North Carolina Pasquotank County District Attorney R. Andrew Womble stated Tuesday that the shooting of Andrew Brown Jr. during an encounter with law enforcement last month was “justified” as he discussed the results of an independent investigation conducted by the North Carolina State Bureau of Investigation.
Womble added that the three deputies involved in the incident who fired their weapons will not face charges. “While tragic, the shooting of Mr. Brown was justified due to his actions,” Womble said.
As reported by CNN, “Brown was shot twice, including once in the back of the head, by Pasquotank County sheriff’s deputies in Elizabeth City, North Carolina, on April 21 when they attempted to serve two felony warrants and a search warrant, Womble said. Four body-camera videos shown to the public for the first time showed the entirety of the incident, which lasts 44 seconds from the time officers exit their vehicle to the time Brown is removed from his.”

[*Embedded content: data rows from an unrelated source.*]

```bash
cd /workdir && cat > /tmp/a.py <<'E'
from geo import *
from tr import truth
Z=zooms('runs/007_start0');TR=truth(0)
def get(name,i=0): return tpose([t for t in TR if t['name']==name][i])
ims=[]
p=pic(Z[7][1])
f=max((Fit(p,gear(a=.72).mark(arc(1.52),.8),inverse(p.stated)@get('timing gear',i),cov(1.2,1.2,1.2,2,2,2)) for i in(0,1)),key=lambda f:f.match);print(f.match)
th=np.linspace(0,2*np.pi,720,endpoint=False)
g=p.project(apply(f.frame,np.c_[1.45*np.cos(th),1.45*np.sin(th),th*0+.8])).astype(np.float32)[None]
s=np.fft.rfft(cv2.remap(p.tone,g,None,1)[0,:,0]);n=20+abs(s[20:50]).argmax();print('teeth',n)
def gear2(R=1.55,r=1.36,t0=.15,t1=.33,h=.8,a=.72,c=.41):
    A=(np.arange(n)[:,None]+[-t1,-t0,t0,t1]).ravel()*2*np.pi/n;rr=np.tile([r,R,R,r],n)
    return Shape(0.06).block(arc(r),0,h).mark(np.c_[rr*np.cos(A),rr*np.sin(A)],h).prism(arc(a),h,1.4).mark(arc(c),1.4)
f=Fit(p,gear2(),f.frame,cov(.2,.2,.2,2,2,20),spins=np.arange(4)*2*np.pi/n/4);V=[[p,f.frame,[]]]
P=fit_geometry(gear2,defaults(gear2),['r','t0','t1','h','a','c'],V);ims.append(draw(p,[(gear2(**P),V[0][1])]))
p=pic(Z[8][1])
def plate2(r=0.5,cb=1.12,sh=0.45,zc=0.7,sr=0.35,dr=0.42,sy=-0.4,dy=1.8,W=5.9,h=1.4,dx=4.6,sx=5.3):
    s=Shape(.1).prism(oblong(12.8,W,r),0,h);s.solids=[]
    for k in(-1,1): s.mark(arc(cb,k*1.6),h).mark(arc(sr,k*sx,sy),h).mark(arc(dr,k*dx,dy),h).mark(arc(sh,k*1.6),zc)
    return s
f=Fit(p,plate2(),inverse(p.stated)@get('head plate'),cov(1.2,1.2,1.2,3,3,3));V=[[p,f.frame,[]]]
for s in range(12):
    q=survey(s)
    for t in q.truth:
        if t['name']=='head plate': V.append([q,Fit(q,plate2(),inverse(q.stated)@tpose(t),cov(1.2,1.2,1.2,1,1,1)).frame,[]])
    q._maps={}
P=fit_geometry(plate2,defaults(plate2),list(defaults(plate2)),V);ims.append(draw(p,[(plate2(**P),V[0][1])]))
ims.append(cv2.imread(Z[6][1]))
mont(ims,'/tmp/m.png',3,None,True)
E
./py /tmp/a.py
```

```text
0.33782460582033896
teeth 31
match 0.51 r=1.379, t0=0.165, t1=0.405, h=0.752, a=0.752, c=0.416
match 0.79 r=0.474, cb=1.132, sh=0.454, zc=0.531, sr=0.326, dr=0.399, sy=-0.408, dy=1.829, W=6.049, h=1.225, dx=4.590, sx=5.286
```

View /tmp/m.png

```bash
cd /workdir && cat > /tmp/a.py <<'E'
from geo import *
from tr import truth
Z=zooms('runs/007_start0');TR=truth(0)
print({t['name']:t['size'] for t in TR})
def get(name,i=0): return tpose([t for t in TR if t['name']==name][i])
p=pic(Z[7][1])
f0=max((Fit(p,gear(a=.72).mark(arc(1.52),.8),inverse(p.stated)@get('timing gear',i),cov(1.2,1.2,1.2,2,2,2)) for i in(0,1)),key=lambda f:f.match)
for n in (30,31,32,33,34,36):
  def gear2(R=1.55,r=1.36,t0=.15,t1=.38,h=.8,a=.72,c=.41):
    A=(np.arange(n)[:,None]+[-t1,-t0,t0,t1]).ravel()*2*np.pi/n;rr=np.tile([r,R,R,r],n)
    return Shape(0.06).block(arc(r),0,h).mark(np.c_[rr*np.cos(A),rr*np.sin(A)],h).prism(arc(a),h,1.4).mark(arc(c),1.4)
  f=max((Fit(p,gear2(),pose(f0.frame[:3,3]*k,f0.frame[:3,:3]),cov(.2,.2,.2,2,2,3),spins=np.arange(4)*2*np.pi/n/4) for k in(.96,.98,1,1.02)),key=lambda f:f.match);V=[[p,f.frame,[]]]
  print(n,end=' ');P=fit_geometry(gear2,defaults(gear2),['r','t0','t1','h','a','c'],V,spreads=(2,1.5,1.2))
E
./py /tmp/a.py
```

The videos show that uniformed law enforcement officers arrived in a marked police truck to arrest Brown and surrounded him as he sat inside his vehicle.
They ordered him to stop the car, Womble said, but Brown instead reversed his car into a corner, pulling a deputy who was trying to open the car door off his feet. Brown then accelerated forward in his attempt to flee, forcing the deputy to jump out of the way, the videos show.
After Brown’s vehicle drove toward the deputy, a sergeant on scene then fired into the front window, the videos show. The car continued forward, and officers fired several more shots at Brown from the side and through the back windshield, he said. Brown’s vehicle accelerated across a vacant lot and drove at another officer sitting in an unmarked police vehicle, which accelerated to avoid a collision, Womble said.
Brown’s vehicle finally came to a rest against a tree, and the officers removed Brown and called for emergency services, he said.
Womble said Brown’s driving constituted a threat and justified the officers’ decision to shoot at him. He also offered an expansive interpretation of what officers are legally allowed to do.
”When you employ a car in a way that puts officers’ lives in danger, that is a threat,” Womble said. “And I don’t care what direction you’re going, forward, backwards, sideways. I don’t care if you’re stationary, and neither do our courts.”
“The deputies faced both actual and apparent danger as perceived by them on the scene,” Womble said. “This apparent threat was reinforced by Brown’s dangerous and felonious use of a deadly weapon. As tragic as this incident is with the loss of life, the deputies on scene were nonetheless justified in defending themselves from death or great bodily injury.”
He added, “There is insufficient evidence beyond a reasonable doubt to show that any of the deputies acted in a manner that was inconsistent with their perception of an apparent threat.”
“Once a threat is perceived … and the officers fire the first shot, if the first shot is justified, the last shot is justified until the threat is extinguished,” Womble said.
Attorneys for Brown’s family have been vocal about the shooting and spoke out last month about the clip from body camera footage they were able to view at the time. Wayne Kendall, one of the lawyers, said, “This, in fact, was a fatal wound to the back of Mr. Brown’s head as he was leaving the site trying to evade being shot at by these particular law enforcement officers that we believe did nothing but a straight-up execution.”
Brown family attorney Bakari Sellers said in a statement to CNN that the attorneys will be filing a petition to put out all of the body camera footage and State Bureau of Investigation (SBI) report. He also said the video did not demonstrate Brown using his vehicle as a weapon and made the argument that Womble did not explain the shot to the back of Brown’s head in an adequate way.